There are significant gaps in safety initiatives for HIT systems. Current initiatives are largely focussed on software for health professionals. With the exception of diagnostic, prognostic, monitoring and treatment software, which is subject to medical device regulations in some countries, the safety of the majority of all types of HIT is not being explicitly addressed in most nations. England appears to have the most comprehensive programme explicitly addressing the safety of unregulated software. Appropriate mechanisms for safety assurance are required for all types of HIT systems for health professionals and consumers including all software and hardware throughout the system lifecycle. In addition to greater standardisation and oversight to ensure safe design and build, appropriate implementation and use is critical to ensure patient safety.
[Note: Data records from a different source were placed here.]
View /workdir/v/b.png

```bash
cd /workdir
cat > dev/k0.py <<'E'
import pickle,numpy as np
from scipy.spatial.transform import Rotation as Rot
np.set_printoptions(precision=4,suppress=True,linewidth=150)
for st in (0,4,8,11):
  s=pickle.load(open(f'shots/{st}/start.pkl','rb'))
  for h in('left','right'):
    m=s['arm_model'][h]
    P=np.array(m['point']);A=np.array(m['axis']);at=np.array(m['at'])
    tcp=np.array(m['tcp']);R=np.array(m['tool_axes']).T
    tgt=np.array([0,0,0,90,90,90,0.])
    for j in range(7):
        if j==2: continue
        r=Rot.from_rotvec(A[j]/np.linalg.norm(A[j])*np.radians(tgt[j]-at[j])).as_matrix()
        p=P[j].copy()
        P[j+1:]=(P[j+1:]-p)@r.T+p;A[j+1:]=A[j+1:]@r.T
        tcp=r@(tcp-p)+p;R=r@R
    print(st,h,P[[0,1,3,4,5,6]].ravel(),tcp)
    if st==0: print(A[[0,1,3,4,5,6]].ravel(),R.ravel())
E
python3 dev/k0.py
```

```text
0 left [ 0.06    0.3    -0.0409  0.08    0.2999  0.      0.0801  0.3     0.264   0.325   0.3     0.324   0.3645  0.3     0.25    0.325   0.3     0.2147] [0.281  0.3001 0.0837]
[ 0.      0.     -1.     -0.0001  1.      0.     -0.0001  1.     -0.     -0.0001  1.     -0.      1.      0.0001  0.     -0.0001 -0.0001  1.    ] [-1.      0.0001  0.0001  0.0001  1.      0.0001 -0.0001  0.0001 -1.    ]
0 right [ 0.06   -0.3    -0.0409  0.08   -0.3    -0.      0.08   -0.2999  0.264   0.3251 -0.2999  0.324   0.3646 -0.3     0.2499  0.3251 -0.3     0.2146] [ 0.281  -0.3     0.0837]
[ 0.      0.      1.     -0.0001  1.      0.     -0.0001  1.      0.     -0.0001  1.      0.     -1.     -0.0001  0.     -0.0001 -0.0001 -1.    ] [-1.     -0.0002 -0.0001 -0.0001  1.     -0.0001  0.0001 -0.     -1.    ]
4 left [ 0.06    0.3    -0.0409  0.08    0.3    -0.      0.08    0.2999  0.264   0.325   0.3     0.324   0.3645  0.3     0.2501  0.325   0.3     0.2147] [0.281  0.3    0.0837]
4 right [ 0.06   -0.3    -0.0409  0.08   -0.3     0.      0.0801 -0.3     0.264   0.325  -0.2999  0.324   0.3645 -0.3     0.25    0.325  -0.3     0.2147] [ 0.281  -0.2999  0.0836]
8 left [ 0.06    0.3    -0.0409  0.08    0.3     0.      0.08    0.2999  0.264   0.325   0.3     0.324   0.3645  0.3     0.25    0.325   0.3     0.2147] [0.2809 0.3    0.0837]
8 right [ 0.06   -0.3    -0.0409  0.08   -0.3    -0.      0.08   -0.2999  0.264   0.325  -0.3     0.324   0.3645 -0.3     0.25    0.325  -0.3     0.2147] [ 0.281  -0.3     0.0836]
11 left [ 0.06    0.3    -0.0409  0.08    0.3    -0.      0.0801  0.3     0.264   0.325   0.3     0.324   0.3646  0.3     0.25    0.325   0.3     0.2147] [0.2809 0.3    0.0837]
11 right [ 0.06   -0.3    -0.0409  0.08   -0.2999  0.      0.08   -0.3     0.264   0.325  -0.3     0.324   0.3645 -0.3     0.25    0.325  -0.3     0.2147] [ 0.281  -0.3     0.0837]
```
Authors’ contributions This paper emerged from a workshop on the, “Safety of health information technology: Identifying and mitigating risks” by FM, JA, Marie-Catherine Beuscart-Zephir and CN at the XXIII International Conference of the European Federation for Medical Informatics (EFMI), 28–31 August 2011. FM, EC, JA and CN conceptualised the study; all authors contributed to collating the safety initiatives, and the analysis and interpretation of findings. FM drafted the initial version. All the authors contributed to subsequent versions and gave final approval.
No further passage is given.